L’accettazione è un processo: si parte da un’iniziale negazione, per passare alla disperazione, depressione fino al senso di colpa e rabbia. Subentra l’ansia e spesso le donne tendono a somatizzare il dolore. Questo si manifesta attraverso disturbi del sonno, dell’alimentazione, malessere generale.
Per affrontare e superare questo cruciale momento della vita, ognuno può ricorrere al metodo più congeniale alla propria persona. C’è chi si rivolge alla psicoterapia, chi cerca conforto in gruppi religiosi o si sostegno. I più fortunati trovano aiuto tra amici e all’interno della famiglia.
Anche se inizialmente può far male vedere donne in dolce attesa e bambini che sembrano circondarci in ogni dove, arriverà il momento in cui occuparsi dei nipotini, figli di amici può rivelarsi una grande ricchezza. I bambini d’altronde sono una fonte inesauribile di buon umore che allontana dalla depressione, un’iniezione di pura energia.

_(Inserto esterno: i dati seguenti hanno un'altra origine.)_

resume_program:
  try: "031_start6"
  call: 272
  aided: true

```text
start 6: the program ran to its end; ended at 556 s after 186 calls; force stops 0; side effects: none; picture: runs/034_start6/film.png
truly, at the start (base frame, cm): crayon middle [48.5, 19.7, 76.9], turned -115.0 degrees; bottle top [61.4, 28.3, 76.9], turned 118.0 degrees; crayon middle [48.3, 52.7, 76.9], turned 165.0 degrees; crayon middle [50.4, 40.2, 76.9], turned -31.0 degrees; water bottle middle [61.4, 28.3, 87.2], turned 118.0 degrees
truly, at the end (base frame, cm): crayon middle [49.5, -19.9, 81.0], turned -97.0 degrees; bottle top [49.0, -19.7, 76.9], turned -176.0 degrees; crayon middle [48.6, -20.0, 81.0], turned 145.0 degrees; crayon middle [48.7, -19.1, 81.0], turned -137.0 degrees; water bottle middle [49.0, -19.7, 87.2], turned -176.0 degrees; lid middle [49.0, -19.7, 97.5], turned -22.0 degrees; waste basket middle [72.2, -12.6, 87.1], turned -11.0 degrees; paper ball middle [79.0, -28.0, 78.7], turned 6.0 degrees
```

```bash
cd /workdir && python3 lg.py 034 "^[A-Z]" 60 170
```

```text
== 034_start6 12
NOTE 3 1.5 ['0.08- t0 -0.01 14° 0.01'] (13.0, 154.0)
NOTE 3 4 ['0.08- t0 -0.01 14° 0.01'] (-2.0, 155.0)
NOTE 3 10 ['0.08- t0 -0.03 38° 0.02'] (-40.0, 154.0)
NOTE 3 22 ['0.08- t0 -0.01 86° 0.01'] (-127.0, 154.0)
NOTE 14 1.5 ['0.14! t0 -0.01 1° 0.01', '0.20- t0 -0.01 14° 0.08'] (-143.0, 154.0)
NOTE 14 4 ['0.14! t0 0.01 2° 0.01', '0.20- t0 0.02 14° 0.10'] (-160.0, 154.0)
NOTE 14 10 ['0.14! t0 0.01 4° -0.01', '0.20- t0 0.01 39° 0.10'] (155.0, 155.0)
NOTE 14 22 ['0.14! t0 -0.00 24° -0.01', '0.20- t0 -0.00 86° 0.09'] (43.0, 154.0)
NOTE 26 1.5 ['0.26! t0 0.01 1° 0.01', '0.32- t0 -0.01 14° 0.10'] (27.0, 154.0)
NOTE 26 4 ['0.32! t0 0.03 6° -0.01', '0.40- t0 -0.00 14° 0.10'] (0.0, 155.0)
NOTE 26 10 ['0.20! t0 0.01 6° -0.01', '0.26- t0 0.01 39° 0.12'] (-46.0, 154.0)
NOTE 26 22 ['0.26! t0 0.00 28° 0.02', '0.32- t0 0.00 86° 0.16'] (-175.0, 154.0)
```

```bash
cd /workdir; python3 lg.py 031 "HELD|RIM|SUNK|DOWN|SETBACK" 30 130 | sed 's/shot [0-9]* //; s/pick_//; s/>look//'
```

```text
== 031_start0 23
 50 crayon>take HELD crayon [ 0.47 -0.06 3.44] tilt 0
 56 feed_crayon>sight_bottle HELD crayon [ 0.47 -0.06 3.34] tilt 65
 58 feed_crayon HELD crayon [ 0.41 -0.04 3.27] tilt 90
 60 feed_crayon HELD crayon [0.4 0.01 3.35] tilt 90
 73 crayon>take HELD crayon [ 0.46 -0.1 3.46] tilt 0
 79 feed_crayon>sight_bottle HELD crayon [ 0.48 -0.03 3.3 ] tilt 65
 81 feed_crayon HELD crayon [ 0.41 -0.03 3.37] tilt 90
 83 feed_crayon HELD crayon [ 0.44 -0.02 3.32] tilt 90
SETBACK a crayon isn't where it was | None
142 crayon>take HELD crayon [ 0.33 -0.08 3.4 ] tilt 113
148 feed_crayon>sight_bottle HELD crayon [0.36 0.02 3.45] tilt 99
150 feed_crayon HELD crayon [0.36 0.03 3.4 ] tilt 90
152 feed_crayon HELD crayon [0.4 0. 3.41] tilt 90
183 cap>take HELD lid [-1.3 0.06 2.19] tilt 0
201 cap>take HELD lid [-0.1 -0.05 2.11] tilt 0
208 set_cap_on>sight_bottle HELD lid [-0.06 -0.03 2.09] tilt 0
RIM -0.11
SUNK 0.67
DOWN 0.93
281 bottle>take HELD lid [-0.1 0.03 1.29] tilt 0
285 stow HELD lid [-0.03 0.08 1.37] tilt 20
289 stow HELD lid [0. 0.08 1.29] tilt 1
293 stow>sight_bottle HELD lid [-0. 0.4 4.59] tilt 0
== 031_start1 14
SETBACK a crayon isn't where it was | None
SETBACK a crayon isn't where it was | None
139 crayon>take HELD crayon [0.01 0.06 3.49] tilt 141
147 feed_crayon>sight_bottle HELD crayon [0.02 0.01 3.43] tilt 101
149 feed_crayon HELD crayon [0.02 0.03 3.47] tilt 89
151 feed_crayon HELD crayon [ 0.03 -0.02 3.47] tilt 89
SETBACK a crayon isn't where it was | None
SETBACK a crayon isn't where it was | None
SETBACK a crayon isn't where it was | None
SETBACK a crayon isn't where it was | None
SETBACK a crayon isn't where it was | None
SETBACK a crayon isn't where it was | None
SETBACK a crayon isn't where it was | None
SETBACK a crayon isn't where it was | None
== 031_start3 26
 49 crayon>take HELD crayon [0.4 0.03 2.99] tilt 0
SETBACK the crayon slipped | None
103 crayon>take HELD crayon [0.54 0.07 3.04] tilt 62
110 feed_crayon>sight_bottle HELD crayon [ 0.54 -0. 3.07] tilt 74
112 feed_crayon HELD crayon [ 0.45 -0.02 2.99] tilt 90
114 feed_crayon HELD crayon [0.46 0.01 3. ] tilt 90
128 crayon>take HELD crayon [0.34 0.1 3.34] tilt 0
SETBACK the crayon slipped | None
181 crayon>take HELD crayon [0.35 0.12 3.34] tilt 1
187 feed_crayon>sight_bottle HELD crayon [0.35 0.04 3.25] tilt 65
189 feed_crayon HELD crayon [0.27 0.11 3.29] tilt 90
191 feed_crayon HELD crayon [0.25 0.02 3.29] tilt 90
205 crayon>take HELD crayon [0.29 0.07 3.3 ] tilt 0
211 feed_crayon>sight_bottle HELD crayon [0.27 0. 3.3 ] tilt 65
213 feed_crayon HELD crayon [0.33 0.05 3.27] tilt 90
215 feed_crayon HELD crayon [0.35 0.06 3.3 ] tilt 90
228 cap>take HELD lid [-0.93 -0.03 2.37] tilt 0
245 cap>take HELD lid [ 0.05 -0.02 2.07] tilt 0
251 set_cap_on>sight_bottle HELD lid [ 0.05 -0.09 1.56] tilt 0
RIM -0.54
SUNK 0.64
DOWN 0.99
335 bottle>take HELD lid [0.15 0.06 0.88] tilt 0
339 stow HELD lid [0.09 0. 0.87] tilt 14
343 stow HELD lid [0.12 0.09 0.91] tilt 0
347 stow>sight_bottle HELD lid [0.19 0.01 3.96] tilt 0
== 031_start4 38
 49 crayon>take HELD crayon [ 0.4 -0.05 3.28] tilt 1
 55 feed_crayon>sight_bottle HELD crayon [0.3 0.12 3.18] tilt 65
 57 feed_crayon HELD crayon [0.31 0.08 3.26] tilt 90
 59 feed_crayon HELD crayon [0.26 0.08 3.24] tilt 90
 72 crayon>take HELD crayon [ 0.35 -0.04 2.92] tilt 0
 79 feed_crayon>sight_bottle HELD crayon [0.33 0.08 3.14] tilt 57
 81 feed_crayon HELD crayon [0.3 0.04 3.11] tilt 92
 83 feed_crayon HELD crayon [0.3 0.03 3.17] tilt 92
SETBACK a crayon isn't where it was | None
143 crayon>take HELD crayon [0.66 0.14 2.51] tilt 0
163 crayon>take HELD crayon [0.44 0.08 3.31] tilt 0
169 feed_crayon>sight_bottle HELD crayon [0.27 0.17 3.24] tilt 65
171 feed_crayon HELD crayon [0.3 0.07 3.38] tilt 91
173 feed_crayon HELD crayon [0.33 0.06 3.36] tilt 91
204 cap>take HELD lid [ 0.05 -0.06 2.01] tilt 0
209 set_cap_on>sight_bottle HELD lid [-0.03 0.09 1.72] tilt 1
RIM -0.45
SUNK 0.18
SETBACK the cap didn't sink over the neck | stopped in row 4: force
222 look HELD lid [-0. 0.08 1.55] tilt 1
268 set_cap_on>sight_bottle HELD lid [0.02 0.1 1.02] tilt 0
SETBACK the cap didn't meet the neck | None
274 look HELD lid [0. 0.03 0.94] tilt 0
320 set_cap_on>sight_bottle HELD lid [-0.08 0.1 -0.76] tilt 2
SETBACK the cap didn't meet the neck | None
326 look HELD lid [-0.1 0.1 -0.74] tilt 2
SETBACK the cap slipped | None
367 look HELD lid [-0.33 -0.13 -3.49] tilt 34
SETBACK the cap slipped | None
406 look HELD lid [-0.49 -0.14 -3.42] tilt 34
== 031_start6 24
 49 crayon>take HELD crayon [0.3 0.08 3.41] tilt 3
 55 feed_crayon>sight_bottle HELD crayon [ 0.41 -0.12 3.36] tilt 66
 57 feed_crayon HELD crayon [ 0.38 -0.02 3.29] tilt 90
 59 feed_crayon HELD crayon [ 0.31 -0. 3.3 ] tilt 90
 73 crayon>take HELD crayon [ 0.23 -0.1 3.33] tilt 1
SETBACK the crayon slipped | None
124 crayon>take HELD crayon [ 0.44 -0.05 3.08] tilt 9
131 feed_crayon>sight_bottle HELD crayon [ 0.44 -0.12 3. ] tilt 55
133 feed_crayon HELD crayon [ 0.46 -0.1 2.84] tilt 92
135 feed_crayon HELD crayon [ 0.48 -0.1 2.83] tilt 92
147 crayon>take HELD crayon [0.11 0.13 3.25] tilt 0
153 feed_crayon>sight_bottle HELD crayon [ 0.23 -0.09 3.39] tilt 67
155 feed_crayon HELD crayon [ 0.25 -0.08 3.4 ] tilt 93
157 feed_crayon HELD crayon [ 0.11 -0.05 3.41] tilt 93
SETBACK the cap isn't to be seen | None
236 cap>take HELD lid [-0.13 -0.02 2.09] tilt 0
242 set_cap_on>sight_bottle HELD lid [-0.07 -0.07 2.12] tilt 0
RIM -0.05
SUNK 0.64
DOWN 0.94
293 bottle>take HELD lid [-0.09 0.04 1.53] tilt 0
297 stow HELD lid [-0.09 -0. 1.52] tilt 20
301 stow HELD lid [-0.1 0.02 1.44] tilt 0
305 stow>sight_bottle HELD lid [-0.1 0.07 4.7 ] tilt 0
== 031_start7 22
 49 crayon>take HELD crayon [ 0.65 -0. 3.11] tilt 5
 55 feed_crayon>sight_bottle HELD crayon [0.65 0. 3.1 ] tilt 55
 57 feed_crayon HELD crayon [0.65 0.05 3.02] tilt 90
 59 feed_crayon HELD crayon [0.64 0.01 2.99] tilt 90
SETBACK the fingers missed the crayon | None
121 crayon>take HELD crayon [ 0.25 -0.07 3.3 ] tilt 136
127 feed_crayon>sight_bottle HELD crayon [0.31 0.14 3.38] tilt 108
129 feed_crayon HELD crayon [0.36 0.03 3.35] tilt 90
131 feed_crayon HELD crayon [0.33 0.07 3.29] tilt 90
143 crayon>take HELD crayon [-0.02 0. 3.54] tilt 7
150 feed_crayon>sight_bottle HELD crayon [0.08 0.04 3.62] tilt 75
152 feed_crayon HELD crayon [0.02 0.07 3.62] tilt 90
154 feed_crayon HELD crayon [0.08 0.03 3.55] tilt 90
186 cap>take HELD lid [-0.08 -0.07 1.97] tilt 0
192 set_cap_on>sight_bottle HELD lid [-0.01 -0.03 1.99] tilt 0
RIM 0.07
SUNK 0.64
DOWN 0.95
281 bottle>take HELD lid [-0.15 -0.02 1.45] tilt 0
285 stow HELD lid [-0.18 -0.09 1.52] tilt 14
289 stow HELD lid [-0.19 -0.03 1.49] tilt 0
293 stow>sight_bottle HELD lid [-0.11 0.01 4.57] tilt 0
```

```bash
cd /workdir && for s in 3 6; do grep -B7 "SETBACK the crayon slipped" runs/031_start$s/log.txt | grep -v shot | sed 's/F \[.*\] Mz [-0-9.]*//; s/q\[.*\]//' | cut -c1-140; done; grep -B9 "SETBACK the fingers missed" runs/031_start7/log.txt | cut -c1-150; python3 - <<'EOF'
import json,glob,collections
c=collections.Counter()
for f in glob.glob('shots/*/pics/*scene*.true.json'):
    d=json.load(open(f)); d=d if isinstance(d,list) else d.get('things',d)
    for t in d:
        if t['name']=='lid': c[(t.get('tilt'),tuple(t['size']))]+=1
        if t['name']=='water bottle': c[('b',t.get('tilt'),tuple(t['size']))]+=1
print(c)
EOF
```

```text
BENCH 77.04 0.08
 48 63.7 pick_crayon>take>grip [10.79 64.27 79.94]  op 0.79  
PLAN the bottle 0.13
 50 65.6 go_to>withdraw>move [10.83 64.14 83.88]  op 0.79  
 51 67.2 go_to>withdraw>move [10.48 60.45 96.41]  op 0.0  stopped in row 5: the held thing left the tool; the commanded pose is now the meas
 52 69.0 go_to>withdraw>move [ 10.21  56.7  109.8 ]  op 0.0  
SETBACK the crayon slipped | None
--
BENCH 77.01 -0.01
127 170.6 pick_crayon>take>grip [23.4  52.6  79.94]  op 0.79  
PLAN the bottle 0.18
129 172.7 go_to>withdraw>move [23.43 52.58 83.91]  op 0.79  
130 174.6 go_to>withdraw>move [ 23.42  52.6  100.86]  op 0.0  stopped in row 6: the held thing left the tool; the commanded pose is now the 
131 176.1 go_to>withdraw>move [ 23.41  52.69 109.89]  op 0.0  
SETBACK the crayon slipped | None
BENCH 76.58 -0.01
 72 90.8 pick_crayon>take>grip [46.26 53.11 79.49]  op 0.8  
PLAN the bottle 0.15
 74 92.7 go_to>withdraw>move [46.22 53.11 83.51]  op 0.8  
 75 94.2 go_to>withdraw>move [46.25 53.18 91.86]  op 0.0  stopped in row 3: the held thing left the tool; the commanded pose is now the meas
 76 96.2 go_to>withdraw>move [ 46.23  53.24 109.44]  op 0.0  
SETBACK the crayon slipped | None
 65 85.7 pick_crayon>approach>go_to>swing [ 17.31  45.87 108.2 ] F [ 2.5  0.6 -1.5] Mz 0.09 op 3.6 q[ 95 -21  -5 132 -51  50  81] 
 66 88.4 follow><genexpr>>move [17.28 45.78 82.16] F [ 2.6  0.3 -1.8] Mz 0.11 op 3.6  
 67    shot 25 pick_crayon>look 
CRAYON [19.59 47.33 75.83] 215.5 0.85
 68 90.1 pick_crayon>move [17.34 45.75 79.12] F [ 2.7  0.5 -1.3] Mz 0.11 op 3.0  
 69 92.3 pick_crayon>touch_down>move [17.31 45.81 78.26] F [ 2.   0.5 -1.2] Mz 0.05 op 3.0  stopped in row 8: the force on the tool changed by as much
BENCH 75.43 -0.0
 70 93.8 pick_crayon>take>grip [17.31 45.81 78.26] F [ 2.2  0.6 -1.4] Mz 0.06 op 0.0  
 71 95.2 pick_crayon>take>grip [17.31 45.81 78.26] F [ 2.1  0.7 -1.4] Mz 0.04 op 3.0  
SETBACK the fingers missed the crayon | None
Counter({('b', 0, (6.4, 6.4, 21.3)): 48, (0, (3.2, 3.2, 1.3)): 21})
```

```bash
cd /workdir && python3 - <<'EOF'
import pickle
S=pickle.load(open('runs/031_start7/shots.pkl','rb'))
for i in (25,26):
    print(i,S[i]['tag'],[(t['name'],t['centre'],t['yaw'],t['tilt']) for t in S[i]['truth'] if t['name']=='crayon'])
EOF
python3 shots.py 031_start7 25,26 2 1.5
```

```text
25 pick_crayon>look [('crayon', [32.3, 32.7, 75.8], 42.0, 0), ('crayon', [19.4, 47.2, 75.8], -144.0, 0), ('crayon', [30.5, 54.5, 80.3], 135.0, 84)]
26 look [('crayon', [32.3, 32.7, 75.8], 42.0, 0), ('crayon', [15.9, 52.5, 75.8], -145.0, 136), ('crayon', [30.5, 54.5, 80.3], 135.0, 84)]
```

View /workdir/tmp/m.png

Non dimentichiamoci inoltre che ci sono tantissimi bambini bisognosi che hanno bisogno di amore e altri tipi di supporto. Donare amore, fare del bene, può soltanto scaturire altro bene. Una catena di buone azioni dalla quale ci si sente gratificati e rigenerati.
Insomma, arrivati ad un certo punto si deve decidere che strada prendere: quella dell’amore o dell’autodistruzione. Sta alla singola persona (e alla coppia) scegliere se e come rialzarsi da un dolore immenso, ma ognuno può farcela perché è quando ci si trova di fronte alla più grande debolezza che ci si rende conto della forza che si ha.